Max lost two teeth a while back and we did the whole tooth fairy thing just fine. He put the tooth in a bag under his pillow, and either Daddy the Tooth Fairy or Mommy the Tooth Fairy did the big switcheroo. He got a shiny dollar coin. He was so excited about that, and we were too - it was an easy switch. We were very good Tooth Fairies.

Well, I guess the shine has work off in more ways than one. First off, we completely forgot the get the tooth and leave the coin the first night. Yes, we forgot to be the Tooth Fairy. How terrible are we? I know, it isn't the first time, but Max was bummed. He came in to our bedroom at 7am, woke me from a dead sleep, and said, "Mom, the tooth fairy didn't take my tooth last night!" At 7 am it's tough to think on your feet (as they are still wrapped up in a blanket!), but I said, "well, honey, maybe she just couldn't see the bag." How lame is that. But, he believed me and made sure that the bag was sticking out the side of the pillow far enough so that the Tooth Fairy could see it. This is where it all goes wrong.

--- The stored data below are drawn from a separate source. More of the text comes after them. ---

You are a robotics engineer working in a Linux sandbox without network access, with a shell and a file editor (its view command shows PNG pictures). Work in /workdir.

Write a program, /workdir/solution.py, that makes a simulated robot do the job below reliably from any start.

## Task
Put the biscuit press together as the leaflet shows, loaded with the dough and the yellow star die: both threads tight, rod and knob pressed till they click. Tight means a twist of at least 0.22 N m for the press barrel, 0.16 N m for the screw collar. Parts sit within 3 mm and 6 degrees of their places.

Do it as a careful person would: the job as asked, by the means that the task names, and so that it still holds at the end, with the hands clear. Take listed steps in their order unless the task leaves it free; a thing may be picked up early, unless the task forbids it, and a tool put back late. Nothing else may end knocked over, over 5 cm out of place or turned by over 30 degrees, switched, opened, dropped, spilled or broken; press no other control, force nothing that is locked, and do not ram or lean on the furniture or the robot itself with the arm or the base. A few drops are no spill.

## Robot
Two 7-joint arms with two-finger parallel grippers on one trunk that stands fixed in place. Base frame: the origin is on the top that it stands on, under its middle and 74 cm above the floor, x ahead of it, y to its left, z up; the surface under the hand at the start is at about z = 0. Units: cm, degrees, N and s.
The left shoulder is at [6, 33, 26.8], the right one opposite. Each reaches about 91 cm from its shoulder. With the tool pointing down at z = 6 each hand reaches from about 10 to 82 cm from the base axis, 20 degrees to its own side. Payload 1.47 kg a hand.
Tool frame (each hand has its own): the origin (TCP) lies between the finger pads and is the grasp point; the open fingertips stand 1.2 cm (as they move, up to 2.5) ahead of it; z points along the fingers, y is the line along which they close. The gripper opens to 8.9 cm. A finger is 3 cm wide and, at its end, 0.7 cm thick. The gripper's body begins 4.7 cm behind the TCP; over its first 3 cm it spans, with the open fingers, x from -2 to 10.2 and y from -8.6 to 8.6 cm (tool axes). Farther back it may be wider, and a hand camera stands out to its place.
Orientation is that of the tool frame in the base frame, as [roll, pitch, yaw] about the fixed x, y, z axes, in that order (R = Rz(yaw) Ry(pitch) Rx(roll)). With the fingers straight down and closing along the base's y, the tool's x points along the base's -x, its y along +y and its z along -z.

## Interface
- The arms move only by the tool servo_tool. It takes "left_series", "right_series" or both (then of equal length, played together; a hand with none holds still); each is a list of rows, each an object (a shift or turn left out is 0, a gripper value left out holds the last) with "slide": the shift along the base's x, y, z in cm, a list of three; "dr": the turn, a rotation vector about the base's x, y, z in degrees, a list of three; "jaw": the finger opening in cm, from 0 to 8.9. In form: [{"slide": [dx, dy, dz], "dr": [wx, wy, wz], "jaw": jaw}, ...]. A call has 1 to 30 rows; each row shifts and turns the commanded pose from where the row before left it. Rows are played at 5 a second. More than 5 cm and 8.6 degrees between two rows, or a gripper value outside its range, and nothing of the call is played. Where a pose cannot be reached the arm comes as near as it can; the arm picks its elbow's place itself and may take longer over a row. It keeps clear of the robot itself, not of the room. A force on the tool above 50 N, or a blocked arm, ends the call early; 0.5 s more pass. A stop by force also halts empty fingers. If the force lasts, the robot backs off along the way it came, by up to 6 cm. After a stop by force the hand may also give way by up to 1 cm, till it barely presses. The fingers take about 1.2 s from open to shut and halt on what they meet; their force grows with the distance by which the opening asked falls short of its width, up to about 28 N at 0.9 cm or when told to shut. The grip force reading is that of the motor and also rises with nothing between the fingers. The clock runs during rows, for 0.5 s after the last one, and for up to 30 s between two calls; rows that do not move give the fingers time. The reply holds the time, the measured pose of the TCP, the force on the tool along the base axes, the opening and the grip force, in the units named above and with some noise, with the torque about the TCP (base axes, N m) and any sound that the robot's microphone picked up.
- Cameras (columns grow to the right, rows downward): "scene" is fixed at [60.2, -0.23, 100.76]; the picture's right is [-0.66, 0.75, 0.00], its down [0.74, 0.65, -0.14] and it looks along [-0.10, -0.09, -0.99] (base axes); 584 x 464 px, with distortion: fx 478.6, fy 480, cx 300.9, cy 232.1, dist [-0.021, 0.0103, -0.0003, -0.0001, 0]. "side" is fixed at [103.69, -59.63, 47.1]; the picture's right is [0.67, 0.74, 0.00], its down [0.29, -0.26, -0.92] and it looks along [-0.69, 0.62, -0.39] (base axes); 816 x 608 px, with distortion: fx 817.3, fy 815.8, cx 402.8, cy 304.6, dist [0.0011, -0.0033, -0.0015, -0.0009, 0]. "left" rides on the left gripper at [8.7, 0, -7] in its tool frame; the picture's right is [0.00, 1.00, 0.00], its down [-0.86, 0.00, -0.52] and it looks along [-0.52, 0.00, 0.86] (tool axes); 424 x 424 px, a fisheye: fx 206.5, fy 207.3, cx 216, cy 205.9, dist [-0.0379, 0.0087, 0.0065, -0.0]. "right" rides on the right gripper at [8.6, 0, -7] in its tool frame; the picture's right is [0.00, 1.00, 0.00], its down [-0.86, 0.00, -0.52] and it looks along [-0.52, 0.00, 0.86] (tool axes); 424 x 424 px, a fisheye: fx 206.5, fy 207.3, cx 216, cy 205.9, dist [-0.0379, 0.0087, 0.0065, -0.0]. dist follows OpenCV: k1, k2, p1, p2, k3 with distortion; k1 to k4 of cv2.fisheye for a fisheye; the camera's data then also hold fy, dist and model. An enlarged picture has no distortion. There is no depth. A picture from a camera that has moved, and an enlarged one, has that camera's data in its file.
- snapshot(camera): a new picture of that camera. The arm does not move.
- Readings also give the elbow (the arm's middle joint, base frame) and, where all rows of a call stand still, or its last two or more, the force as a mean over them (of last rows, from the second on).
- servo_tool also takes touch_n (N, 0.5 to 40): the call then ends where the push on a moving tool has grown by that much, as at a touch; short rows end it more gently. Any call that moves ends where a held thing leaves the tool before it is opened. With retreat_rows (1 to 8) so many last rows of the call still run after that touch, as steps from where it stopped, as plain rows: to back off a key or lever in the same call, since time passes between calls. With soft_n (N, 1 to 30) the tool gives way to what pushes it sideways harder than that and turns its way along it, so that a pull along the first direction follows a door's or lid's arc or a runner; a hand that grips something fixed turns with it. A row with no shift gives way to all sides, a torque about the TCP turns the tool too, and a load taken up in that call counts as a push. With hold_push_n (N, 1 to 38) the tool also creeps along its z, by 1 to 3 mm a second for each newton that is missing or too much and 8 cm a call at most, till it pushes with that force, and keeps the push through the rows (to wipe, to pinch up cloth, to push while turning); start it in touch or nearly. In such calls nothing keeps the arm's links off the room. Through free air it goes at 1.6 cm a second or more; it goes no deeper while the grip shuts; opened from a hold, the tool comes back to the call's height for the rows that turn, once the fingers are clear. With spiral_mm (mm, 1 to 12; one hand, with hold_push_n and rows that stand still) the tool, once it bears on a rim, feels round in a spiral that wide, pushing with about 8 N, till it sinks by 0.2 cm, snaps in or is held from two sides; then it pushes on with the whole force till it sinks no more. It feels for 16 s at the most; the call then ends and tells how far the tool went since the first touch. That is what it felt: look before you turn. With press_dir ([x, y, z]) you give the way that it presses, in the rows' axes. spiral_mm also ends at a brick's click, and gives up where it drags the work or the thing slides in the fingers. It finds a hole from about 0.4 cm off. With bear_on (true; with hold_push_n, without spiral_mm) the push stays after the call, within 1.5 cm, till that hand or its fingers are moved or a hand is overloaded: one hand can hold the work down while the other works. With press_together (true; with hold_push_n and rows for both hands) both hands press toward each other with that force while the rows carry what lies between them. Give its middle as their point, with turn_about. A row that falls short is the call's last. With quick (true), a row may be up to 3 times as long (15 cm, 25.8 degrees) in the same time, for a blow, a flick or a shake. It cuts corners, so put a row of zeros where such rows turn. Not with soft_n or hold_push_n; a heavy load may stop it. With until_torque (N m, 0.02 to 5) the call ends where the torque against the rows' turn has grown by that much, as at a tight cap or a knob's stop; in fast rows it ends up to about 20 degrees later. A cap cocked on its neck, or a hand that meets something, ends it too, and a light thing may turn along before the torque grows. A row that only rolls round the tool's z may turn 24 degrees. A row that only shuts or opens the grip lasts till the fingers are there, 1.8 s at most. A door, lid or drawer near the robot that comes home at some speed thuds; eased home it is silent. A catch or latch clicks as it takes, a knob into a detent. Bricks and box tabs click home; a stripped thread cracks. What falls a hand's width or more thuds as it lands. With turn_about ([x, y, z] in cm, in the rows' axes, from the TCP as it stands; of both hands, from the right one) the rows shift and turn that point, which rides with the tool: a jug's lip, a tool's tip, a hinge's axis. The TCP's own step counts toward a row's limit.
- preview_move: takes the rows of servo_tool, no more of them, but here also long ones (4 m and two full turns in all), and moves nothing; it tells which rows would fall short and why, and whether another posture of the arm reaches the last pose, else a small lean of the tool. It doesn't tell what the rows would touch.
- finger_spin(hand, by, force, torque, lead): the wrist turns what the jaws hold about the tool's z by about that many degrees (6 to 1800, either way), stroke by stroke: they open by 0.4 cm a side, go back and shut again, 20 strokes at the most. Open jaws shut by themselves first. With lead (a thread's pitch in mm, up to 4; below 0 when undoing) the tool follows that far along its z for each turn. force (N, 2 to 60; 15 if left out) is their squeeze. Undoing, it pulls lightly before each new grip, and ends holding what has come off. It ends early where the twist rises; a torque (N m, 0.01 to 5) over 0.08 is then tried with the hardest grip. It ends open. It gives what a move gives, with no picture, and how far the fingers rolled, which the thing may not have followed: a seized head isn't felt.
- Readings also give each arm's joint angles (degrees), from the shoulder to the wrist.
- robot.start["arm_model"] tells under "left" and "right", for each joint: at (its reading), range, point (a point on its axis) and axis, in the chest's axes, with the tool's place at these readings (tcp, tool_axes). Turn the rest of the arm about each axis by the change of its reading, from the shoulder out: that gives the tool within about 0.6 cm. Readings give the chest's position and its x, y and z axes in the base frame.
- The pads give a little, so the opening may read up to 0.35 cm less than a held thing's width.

All was well at bed time - the bag was hanging out nicely, and it was my turn to play Tooth Fairy. Max was camped and sleeping peacefully, draped across his pillow. So, I snuck in and tried to FIND the bag. He was on the side of the pillow where the bag was, and I didn't want to wake him so I was being delicate. That wasn't working so I slunk out of the room. After a quick consult with Tom, I went back in more determined to be a good Tooth Fairy. Problem was, Max was really draped across the plastic bag, or so I thought. I reached under the pillow and had to dig really far under there to find the bag. I tried to give it a tug and it wouldn't budge. I realized at this point that Max had the bag IN HIS HANDS. Geez. Talk about making it tough for the Tooth Fairy! So, I pried the bag out of his warm little fingers and slid the coin under the pillow.

Now, remember I said that the shine had worn off in more ways than one? Well, I asked Max late this afternoon if the Tooth Fairy came today and he did his usual "Yeah" thing. He didn't seem too excited about it, so I asked what the tooth fairy left - pocket lint was my guess from his tone and body language. "A dollar coin." Huh. Guess it just isn't as cool the third time around. I pointed out that he has 20 teeth and that when all is said and done he would have $20. He wasn't too impressed with that either. Maybe pocket lint would have been better...

Saturday, June 23, 2007

Ants and Bees and Spiders - OH MY!

Well, there are no spiders here, but it didn't sound as fun with just the ants and the bees. And it certainly didn't sound as fun if I would have said Ants and Bees and Entourages, OH MY!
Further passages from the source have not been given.